2006-11-24 Thread Martin Maechler
> "yyan" == yyan liu <[EMAIL PROTECTED]>
> on Wed, 22 Nov 2006 15:04:33 -0800 (PST) writes:

yyan> Hi:
yyan> I have some problems when I use the function "solve" function in a 
loop. In the following code, I have a diagonal martix "ttt" whose  elements 
change in every iteration in a loop. I defined a "dpoMatrix"class  before the 
loop so I do not need to define this class every time in the loop. The reason 
is to save some computing time. The code is below. The inverse of the matrix 
"ttt"
yyan> should change according to the change of "ttt" in the loop.

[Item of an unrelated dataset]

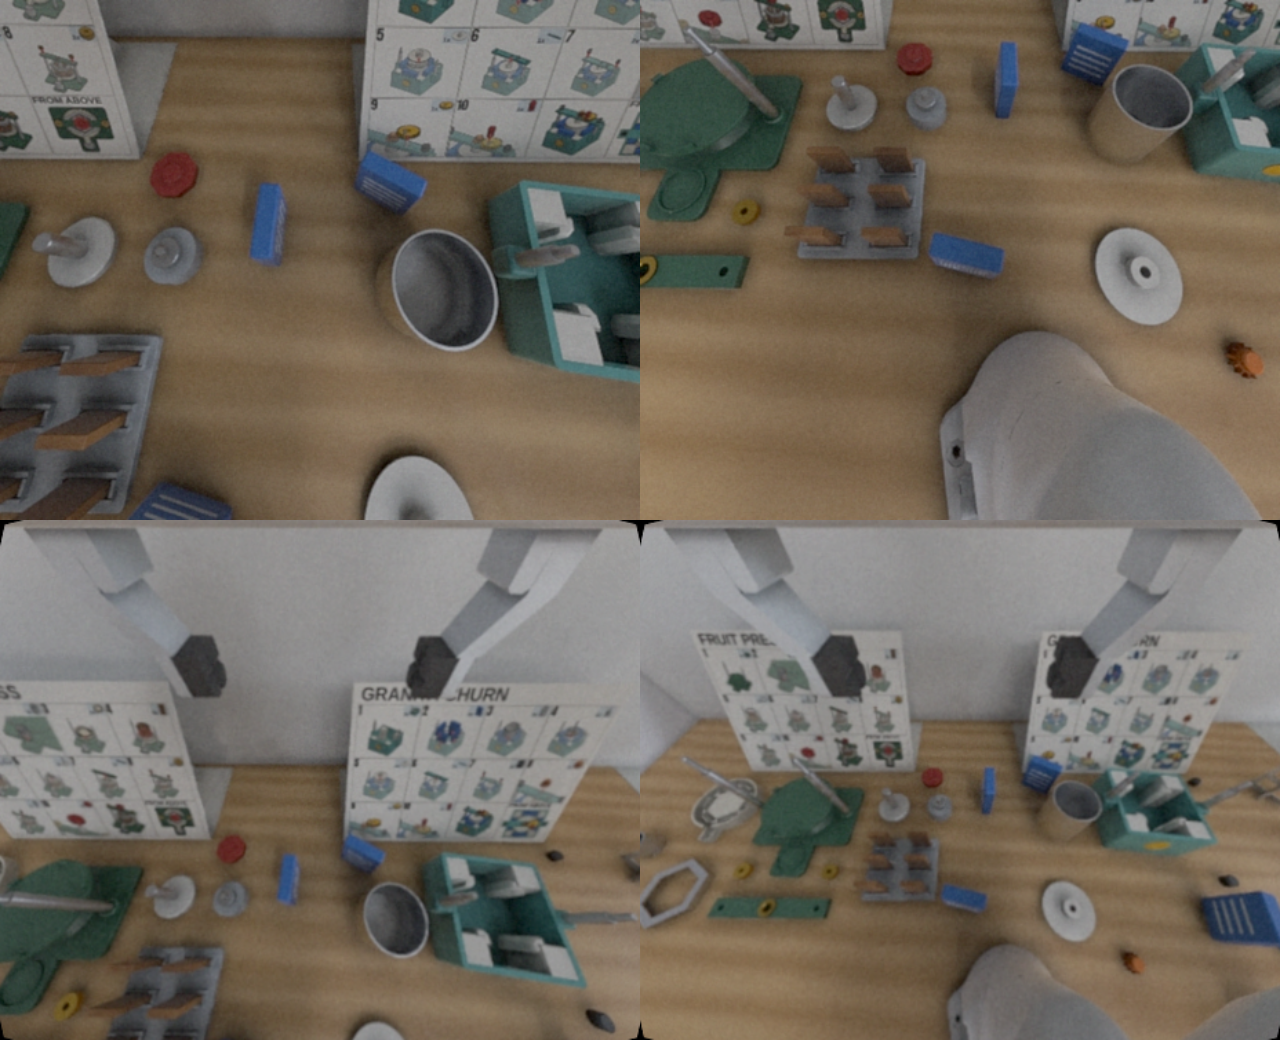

However, 
the values in "sigma.dpo.solve", which is the inverse of "ttt" does not change. 
 Can anybody figure out what is wrong with my code? 
 
Well, you should not assign to the 'x' slot in this case
since if you look at  
  str(sigma.dpo)
you see that the matrix also has "cached" its Cholesky factor,
and the direct slot assignment does not ``see the need'' for
recomputing the Cholesky factor.

Of course, one could argue this to be a bit unfortunate,
but then, you really should only directly assign to the slots of
an S4 object if you know what you are doing ... which you did
not :-) ;-)
A more extreme view would say this to be a design flaw in the "Matrix" 
*package* (not "library") that the authors have to consider.
Ideally, almost any slot reassignment of such a "Matrix" should
automatically annihilate the 'factors' slot.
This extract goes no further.